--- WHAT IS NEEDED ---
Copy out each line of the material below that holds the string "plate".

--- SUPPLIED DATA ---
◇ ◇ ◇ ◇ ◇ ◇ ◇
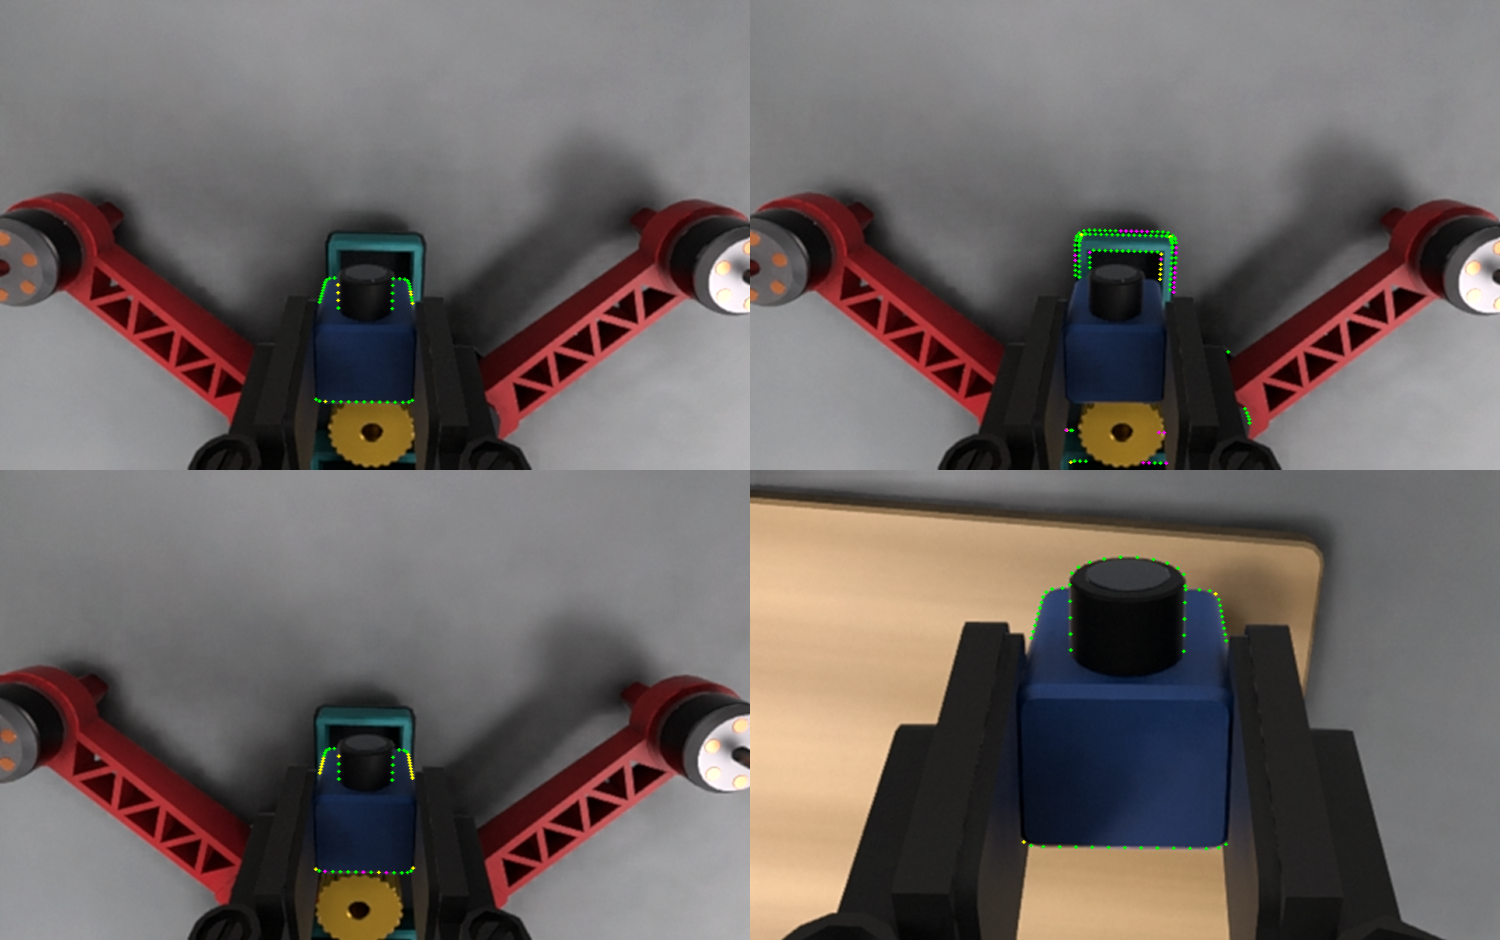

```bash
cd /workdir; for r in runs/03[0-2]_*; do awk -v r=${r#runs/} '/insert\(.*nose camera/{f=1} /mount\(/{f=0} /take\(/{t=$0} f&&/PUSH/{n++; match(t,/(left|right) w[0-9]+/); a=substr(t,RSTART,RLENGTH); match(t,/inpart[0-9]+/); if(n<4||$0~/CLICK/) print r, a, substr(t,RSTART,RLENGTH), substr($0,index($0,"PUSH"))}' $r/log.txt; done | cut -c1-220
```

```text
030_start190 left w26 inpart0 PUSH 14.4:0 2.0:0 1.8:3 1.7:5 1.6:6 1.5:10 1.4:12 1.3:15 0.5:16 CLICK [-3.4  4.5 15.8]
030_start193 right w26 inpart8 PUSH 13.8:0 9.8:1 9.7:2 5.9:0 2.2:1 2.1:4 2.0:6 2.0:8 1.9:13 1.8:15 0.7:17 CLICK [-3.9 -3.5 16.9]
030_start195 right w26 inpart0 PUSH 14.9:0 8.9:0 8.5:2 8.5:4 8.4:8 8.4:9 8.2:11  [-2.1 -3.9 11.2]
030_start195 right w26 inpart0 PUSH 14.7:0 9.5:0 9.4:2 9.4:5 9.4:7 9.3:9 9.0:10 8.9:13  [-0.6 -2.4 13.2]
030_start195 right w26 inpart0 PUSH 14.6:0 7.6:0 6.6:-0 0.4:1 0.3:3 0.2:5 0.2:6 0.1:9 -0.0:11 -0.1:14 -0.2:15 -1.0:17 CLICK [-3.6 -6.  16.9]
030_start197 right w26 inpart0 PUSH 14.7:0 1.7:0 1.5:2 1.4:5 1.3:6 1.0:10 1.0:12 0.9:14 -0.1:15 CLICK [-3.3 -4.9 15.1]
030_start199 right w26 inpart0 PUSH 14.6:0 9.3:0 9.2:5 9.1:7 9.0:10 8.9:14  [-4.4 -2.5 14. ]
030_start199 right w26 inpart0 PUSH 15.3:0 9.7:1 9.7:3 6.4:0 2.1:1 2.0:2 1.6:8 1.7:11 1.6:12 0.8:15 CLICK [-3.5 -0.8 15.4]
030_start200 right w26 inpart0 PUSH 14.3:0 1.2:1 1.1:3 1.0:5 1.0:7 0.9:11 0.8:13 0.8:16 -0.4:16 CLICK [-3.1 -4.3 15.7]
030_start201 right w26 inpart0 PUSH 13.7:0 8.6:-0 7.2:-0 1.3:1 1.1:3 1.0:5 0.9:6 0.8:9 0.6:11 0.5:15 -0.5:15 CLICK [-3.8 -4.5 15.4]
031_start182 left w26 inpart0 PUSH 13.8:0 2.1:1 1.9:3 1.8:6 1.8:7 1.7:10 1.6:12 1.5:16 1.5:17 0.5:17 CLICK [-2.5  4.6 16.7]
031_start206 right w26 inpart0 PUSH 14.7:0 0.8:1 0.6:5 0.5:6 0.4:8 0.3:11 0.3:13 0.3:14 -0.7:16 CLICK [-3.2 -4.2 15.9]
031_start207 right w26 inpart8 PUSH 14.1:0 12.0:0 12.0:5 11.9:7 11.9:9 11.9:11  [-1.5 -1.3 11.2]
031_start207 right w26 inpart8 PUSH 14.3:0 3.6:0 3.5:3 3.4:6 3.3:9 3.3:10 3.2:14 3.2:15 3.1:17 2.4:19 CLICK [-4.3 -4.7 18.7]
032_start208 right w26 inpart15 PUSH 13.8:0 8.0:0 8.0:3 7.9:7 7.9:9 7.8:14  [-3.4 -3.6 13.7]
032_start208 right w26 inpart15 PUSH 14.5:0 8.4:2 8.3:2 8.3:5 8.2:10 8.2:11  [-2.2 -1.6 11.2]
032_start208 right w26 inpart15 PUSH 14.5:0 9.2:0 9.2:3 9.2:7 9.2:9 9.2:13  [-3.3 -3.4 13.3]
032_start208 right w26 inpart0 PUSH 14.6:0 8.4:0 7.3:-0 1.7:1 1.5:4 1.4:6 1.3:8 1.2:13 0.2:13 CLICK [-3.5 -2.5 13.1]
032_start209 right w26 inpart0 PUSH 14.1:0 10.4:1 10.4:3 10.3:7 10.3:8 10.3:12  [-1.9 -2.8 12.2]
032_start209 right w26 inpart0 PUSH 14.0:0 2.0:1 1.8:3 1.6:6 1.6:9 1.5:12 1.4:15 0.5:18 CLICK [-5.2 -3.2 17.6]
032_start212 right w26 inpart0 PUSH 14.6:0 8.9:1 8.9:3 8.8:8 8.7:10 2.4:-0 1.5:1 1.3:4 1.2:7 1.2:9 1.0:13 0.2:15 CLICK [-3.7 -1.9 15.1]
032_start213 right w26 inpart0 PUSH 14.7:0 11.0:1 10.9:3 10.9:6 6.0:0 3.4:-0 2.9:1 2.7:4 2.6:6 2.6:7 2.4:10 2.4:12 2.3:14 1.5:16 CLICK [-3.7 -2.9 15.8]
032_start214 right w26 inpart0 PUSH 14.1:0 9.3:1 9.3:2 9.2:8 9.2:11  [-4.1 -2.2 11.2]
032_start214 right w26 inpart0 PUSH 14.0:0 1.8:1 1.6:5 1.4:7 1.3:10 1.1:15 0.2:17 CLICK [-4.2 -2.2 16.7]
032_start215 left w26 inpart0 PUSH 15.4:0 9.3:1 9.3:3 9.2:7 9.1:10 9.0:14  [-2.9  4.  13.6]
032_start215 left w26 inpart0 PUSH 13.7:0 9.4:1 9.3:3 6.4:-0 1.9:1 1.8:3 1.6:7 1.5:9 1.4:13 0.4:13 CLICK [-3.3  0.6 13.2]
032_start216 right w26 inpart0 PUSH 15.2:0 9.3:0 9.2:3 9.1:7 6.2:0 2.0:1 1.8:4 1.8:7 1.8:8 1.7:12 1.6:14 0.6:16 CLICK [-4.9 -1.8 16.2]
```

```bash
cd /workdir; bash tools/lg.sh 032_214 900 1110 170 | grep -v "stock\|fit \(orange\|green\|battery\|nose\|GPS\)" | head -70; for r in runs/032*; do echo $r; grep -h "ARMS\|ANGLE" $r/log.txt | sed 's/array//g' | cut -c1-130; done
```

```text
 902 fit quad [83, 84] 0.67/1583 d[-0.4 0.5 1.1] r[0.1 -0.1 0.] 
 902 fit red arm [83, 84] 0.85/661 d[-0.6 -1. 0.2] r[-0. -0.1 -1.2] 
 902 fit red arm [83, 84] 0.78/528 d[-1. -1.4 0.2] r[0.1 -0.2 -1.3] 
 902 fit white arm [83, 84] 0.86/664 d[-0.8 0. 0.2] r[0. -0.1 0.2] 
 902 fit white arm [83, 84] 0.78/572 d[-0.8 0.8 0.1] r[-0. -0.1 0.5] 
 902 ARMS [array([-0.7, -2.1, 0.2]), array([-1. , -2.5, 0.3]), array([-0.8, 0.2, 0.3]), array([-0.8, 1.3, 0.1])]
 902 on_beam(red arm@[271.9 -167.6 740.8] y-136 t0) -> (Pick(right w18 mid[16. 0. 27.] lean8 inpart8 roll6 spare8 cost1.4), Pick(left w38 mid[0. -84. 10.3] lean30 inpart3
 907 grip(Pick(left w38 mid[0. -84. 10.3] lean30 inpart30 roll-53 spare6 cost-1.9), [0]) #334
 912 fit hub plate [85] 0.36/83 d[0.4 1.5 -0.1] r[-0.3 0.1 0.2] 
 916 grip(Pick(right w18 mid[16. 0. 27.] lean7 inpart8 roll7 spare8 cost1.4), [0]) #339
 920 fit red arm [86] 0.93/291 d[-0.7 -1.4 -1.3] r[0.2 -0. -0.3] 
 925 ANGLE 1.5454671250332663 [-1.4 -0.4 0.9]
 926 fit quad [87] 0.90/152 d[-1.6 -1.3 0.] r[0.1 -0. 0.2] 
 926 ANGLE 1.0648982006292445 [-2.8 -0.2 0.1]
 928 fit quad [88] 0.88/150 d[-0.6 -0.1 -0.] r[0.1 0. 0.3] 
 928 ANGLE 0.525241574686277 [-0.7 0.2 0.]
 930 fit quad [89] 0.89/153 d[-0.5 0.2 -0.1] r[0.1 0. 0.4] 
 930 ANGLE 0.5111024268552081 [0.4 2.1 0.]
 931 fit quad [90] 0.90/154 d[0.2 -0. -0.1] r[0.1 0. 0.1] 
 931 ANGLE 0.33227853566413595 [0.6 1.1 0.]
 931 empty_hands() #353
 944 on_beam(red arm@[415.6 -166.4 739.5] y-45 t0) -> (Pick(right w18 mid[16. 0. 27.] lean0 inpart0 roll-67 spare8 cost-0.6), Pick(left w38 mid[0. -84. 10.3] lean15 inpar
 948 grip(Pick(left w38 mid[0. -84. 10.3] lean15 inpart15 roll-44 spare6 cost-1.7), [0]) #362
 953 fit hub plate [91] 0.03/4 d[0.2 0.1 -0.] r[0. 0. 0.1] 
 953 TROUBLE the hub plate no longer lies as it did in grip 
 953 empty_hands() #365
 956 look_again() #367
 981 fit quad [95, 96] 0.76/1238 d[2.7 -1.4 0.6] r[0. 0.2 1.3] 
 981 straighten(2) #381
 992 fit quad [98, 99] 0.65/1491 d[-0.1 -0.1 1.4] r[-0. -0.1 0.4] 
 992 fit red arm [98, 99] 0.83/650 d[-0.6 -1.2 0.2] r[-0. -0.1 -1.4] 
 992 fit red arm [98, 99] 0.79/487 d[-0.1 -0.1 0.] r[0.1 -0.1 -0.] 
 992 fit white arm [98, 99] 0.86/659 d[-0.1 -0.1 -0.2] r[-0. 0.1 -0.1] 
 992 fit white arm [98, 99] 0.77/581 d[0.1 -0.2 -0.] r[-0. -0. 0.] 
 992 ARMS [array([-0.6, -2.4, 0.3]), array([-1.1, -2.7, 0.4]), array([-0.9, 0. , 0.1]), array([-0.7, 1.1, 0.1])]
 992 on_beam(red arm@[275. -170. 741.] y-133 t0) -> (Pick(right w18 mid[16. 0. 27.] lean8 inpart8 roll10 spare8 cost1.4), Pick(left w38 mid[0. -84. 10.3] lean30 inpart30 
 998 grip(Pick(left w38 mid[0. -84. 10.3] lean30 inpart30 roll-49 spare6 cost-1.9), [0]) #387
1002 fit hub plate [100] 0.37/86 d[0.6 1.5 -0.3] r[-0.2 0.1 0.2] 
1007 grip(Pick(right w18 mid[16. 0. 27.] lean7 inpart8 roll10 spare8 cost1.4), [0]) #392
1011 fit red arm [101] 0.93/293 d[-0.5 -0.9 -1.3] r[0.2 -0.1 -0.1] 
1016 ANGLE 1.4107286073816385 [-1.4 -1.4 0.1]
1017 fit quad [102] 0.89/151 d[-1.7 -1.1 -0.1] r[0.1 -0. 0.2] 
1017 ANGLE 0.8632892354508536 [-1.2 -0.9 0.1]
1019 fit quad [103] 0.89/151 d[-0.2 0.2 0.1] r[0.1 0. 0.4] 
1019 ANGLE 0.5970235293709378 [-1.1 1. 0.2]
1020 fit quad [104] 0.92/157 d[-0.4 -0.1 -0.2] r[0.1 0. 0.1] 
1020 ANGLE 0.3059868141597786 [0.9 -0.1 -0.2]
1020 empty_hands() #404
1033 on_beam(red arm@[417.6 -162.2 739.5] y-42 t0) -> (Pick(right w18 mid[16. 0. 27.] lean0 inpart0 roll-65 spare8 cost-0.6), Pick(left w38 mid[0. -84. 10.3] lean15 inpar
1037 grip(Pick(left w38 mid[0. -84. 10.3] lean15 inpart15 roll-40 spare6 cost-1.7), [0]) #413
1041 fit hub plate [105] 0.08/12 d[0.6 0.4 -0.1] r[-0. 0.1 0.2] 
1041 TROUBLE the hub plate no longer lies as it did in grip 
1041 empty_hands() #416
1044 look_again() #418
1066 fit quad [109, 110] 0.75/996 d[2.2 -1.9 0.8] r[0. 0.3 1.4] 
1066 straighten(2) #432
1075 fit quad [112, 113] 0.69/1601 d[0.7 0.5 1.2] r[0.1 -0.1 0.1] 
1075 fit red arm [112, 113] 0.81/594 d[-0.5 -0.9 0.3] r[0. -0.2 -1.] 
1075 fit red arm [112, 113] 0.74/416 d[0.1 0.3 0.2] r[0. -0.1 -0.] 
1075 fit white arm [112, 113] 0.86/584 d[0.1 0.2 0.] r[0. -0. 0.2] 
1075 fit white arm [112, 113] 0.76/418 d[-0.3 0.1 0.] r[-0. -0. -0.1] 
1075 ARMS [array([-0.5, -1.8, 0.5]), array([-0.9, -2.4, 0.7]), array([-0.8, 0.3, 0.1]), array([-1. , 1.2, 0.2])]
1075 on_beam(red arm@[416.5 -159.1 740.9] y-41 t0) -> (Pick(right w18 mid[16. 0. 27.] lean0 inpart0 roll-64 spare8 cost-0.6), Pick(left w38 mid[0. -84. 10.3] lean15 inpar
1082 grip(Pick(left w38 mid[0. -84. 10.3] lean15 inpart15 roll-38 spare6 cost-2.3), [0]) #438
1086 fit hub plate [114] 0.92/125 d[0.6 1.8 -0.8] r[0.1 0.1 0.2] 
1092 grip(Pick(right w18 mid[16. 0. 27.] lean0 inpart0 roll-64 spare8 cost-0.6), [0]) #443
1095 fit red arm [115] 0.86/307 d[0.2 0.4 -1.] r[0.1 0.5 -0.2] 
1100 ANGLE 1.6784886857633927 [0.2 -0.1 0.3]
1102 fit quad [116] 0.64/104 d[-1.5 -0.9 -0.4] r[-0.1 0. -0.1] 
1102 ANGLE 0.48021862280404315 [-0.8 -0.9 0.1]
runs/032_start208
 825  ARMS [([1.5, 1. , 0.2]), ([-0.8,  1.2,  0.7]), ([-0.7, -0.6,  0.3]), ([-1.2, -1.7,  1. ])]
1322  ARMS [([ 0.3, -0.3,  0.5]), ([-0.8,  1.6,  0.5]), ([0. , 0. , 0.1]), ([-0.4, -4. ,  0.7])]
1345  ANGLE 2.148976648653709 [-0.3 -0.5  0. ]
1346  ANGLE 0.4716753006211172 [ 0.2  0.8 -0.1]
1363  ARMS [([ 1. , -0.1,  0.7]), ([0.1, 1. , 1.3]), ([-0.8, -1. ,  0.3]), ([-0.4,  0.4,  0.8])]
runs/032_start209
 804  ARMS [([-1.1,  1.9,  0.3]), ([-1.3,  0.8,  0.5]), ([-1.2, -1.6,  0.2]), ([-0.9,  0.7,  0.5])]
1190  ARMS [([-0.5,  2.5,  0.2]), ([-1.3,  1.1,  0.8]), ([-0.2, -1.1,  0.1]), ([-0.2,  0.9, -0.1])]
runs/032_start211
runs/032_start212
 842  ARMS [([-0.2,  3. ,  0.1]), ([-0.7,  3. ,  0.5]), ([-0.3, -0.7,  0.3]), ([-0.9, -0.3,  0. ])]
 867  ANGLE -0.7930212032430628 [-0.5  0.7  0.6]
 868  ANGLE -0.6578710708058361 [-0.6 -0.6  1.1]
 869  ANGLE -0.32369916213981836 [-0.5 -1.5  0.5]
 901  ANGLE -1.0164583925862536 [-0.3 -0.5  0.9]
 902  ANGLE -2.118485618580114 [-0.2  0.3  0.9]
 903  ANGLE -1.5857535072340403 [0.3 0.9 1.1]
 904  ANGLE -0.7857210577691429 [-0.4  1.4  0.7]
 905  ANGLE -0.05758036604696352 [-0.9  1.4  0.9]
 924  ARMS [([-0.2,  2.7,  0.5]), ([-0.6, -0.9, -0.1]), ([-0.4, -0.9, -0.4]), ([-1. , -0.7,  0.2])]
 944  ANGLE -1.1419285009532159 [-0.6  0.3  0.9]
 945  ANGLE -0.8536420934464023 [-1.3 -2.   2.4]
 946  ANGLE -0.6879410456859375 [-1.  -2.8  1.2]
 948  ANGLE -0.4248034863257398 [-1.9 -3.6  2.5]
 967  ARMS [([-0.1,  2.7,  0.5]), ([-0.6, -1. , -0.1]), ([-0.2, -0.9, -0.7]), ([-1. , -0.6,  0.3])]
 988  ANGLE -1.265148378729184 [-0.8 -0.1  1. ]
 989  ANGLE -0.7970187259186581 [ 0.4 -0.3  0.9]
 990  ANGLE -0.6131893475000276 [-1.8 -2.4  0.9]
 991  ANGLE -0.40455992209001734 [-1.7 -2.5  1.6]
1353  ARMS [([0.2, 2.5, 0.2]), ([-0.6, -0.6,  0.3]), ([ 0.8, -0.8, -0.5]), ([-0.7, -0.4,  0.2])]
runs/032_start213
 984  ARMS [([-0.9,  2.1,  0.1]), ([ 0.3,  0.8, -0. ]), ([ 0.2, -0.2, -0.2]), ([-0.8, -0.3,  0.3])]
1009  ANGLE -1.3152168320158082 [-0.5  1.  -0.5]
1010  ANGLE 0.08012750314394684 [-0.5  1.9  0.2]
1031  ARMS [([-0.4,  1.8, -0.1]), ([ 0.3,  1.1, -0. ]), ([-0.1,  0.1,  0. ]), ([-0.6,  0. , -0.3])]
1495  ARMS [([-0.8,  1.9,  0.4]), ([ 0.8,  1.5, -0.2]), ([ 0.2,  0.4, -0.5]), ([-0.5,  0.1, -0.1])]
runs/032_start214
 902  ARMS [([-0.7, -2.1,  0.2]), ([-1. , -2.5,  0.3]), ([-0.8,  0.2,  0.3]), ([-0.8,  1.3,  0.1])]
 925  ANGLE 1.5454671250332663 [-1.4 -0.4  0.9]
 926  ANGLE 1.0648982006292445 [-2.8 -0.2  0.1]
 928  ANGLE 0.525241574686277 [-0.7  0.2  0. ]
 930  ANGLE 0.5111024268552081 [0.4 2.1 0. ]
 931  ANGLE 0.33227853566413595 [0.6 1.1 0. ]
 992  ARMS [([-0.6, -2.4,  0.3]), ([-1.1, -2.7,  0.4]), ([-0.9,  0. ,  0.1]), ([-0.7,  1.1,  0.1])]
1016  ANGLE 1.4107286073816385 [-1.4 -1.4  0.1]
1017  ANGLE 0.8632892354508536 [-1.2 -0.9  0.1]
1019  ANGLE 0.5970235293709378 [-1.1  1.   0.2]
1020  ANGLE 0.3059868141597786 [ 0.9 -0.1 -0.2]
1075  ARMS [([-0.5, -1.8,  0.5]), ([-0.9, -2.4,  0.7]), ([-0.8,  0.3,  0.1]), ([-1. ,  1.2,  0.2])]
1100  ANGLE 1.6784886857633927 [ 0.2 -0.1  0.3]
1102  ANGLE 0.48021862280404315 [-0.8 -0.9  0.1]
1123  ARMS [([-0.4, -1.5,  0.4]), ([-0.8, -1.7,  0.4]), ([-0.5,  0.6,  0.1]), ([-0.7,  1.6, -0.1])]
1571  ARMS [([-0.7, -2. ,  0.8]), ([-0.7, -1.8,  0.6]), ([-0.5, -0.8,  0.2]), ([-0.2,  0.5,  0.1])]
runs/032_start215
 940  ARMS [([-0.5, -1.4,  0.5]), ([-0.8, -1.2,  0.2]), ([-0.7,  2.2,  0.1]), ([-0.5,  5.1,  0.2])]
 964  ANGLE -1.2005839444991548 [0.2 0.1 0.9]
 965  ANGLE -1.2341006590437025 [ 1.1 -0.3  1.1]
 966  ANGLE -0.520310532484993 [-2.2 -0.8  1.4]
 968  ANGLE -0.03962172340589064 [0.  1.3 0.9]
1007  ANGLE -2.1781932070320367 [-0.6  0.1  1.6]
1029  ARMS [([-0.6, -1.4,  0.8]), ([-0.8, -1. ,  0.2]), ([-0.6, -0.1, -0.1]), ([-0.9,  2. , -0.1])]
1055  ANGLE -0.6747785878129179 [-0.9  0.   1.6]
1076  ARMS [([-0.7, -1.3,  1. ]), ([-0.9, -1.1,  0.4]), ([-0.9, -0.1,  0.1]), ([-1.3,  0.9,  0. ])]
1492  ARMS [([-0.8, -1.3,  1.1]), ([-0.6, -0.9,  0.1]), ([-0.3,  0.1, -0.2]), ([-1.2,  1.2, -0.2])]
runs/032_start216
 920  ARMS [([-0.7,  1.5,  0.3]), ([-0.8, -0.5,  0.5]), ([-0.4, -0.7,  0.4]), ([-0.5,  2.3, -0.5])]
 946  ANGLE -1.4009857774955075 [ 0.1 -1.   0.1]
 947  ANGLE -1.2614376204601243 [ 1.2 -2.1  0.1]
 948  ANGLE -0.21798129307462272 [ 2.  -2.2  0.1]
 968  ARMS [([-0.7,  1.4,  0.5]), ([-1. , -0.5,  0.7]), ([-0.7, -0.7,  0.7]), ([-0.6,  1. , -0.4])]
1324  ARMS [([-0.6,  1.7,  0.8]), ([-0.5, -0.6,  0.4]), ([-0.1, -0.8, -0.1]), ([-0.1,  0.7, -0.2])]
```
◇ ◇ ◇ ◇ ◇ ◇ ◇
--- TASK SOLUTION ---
 912 fit hub plate [85] 0.36/83 d[0.4 1.5 -0.1] r[-0.3 0.1 0.2] 
 953 fit hub plate [91] 0.03/4 d[0.2 0.1 -0.] r[0. 0. 0.1] 
 953 TROUBLE the hub plate no longer lies as it did in grip 
1002 fit hub plate [100] 0.37/86 d[0.6 1.5 -0.3] r[-0.2 0.1 0.2] 
1041 fit hub plate [105] 0.08/12 d[0.6 0.4 -0.1] r[-0. 0.1 0.2] 
1041 TROUBLE the hub plate no longer lies as it did in grip 
1086 fit hub plate [114] 0.92/125 d[0.6 1.8 -0.8] r[0.1 0.1 0.2] 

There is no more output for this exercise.